É preciso gostar sem julgar, excluir ou rotular.

Branco ou negro. Mestiço ou autóctone. De lá ou de cá. Pouco importa, pois precisamos gostar das pessoas. Judeu ou palestino. E daí? Qual a diferença se tu és de esquerda ou de direita? O que faz alguém se sentir mais e melhor? Ninguém é melhor do que outro alguém. Simplesmente, somos iguais. Claro que, por uma série de fatores, muitos se percebem mais e, ao se perceberem assim, assolarão os que são julgados, por eles, como inferiores.
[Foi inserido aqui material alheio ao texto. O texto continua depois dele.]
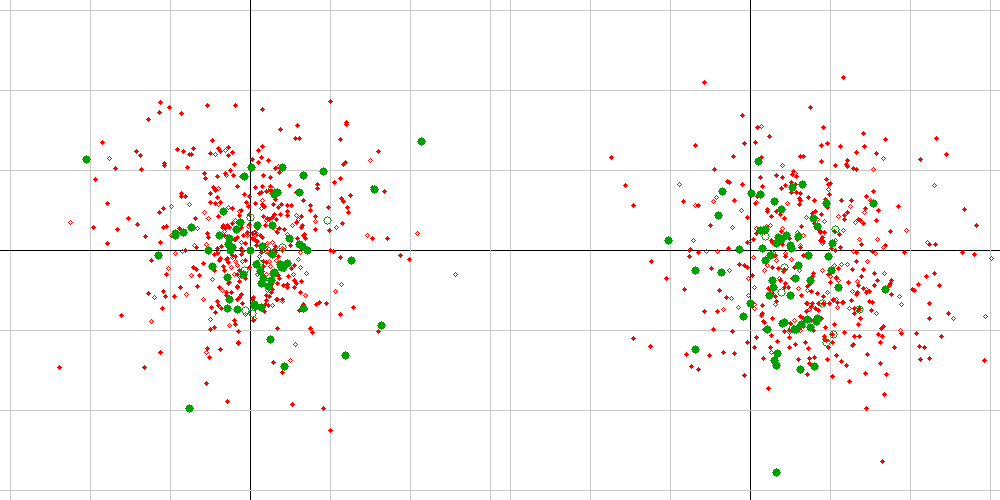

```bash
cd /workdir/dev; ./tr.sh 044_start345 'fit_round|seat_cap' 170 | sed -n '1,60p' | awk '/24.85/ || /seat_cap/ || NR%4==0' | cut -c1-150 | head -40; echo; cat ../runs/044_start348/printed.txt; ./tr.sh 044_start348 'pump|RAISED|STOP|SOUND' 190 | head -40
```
O reflexo disso é a maldade personificada no agir de cada um que pensa assim. É resultado disso é dor, tão perversa nesse mundo doido.

Um mundo doente. Há tempos adoentado e estratificado em valores tolos. Deixamos de gostar das pessoas, da forma como elas são, para gostar de artificialidades e superficialidades. Via de regra, somos uma espécie presa a frivolidades. As nossas relações estão interesseiras e são construídas com desejos de sobrepujar o diferente. Perdemos e estamos perdidos. Um niilismo sem igual. Não sei ao certo de que forma isso vai findar. Na verdade, tenho minhas impressões sobre o fim, mas prefiro não compartilhar. Isso me faz mal!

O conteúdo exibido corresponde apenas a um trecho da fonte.